Journal of the American Medical Association (JAMA)
jama.ama-assn.org

Occupational Health and Safety Administration (OSHA)
www.osha.gov

American College of Occupational and Environmental Medicine (ACOEM)
www.acoem.org

 

JAMA Article Recommends Changes to Impairment Guides

A special communication in the January 26, 2000 issue of the Journal of the American Medical Association (JAMA) calls for significant changes in the AMA’s Guides to the Evaluation of Permanent Impairment, Fourth Edition. The article, entitled "Recommendations to Guide Revision of the Guides to the Evaluation of Permanent Impairment" was authored by Emily A. Spieler, JD, Peter S. Barth, PhD, John F. Burton, Jr., PhD, LLB, Jay Himmelstein, MD, and Linda Rudolph, MD, MPH, and makes nine major recommendations for revision.

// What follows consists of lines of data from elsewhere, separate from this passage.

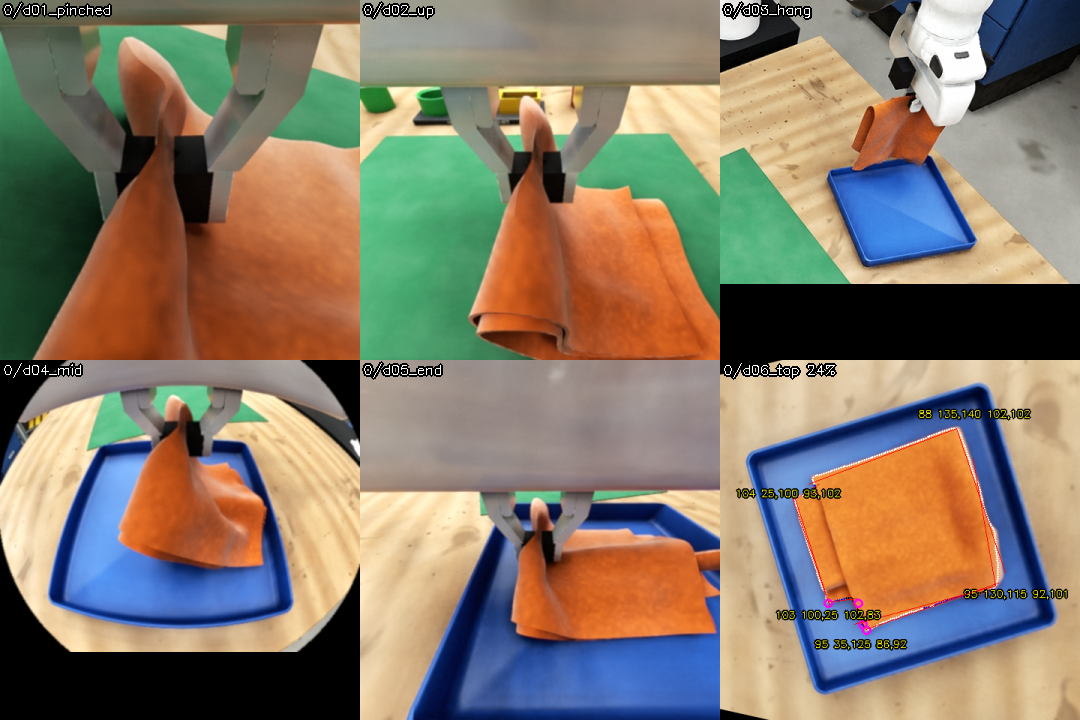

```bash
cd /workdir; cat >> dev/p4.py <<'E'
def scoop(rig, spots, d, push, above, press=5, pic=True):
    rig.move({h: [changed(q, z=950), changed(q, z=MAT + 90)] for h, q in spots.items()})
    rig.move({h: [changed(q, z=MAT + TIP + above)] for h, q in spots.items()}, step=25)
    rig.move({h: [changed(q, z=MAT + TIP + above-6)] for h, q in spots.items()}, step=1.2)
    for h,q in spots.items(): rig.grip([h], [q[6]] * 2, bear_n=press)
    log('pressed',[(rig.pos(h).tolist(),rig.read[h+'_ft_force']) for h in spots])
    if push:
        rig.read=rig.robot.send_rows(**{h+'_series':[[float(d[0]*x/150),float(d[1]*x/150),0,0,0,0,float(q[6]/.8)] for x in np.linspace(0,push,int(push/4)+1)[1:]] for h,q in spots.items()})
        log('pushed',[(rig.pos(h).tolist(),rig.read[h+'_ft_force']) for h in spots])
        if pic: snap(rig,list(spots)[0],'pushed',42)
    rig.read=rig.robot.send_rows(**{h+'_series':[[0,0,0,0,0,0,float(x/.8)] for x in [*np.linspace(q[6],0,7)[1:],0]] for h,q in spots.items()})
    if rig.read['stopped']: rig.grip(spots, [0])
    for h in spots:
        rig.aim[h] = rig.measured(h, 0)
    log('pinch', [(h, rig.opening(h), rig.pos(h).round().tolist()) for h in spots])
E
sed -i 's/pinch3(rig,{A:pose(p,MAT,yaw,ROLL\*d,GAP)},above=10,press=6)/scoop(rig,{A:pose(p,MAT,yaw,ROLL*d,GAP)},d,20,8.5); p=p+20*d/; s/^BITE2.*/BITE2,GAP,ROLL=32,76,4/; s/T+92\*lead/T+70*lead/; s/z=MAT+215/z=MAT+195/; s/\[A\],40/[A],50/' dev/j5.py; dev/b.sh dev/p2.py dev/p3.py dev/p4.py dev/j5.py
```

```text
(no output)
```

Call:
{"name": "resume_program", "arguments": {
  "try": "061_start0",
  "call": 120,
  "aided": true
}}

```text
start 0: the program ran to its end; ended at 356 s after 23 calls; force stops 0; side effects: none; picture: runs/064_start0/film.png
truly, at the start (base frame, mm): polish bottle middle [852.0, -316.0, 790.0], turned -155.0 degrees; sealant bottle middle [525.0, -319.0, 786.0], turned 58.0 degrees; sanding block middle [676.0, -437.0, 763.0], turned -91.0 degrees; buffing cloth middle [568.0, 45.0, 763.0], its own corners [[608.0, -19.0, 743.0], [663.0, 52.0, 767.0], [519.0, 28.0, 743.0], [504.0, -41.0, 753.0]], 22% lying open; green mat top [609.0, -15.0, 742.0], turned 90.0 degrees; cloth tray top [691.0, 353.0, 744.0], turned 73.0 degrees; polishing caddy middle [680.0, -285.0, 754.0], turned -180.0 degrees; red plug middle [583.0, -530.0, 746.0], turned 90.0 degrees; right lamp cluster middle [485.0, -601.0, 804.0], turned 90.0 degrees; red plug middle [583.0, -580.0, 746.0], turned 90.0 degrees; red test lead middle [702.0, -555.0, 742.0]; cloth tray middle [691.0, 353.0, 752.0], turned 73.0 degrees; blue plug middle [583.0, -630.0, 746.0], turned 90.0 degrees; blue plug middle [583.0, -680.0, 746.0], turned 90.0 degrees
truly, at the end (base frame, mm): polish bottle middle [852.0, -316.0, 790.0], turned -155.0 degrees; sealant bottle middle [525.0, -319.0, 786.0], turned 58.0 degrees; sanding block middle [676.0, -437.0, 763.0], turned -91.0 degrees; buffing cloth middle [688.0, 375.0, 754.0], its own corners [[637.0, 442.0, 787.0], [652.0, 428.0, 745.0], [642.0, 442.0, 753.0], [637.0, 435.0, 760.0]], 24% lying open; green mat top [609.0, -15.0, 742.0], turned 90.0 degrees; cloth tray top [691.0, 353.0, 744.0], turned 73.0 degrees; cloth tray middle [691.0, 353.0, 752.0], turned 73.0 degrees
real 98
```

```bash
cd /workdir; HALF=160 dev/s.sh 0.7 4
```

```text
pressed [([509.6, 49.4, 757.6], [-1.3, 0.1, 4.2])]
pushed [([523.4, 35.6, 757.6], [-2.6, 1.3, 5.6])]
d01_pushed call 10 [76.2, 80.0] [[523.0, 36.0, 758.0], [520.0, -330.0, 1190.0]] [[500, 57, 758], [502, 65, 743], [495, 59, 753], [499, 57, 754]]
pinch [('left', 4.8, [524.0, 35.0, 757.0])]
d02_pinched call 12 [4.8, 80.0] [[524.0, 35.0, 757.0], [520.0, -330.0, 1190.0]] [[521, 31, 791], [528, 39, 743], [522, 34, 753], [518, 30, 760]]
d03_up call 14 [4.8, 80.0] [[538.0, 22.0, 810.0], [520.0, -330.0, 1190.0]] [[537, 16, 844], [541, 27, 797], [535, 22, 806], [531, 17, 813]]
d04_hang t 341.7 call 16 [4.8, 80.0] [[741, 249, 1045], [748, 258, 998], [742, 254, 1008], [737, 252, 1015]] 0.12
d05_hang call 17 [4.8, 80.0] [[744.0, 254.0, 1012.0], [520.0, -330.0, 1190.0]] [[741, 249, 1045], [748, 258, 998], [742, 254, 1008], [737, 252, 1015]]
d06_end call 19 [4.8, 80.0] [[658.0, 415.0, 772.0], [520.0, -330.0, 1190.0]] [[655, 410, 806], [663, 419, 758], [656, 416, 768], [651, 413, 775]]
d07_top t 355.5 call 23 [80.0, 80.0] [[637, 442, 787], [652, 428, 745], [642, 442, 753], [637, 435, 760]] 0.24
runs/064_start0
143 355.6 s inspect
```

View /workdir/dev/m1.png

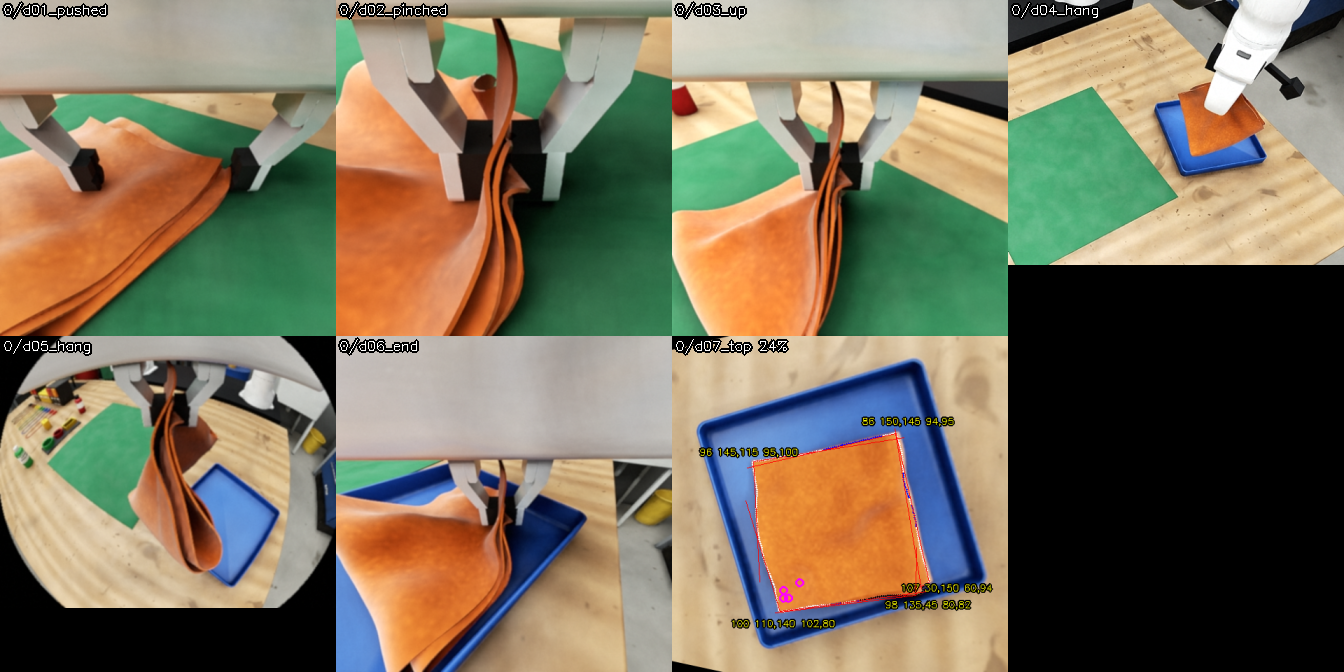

The Guides are used in some fashion for assigning benefits in over 40 state workers’ compensation systems. Some states, most notably California, do not use them. The JAMA article addresses the criticism that the Guides have too many internal deficiencies to be valid. The study concluded: "The poor reliability of the American Medical Association Guides’ spinal range of motion model can result in marked variation in the percentage of whole body impairment. These findings have implications for compensation bodies in Australia and other countries that use the AMA Guides’ procedure to estimate impairment in chronic low back pain patients."

Comment: This is an extremely thoughtful commentary on a very serious problem which affects occupational medicine. One hopes that the committees that develop the Guides will be able to integrate the recommendations. The Guides deficiencies are glaring. As it stands now, competent physicians, carefully applying the Guides, frequently arrive at widely varying impairment ratings. I’m sure that makes observers question whether any of us know what we are doing. - William L. Newkirk, MD (wln)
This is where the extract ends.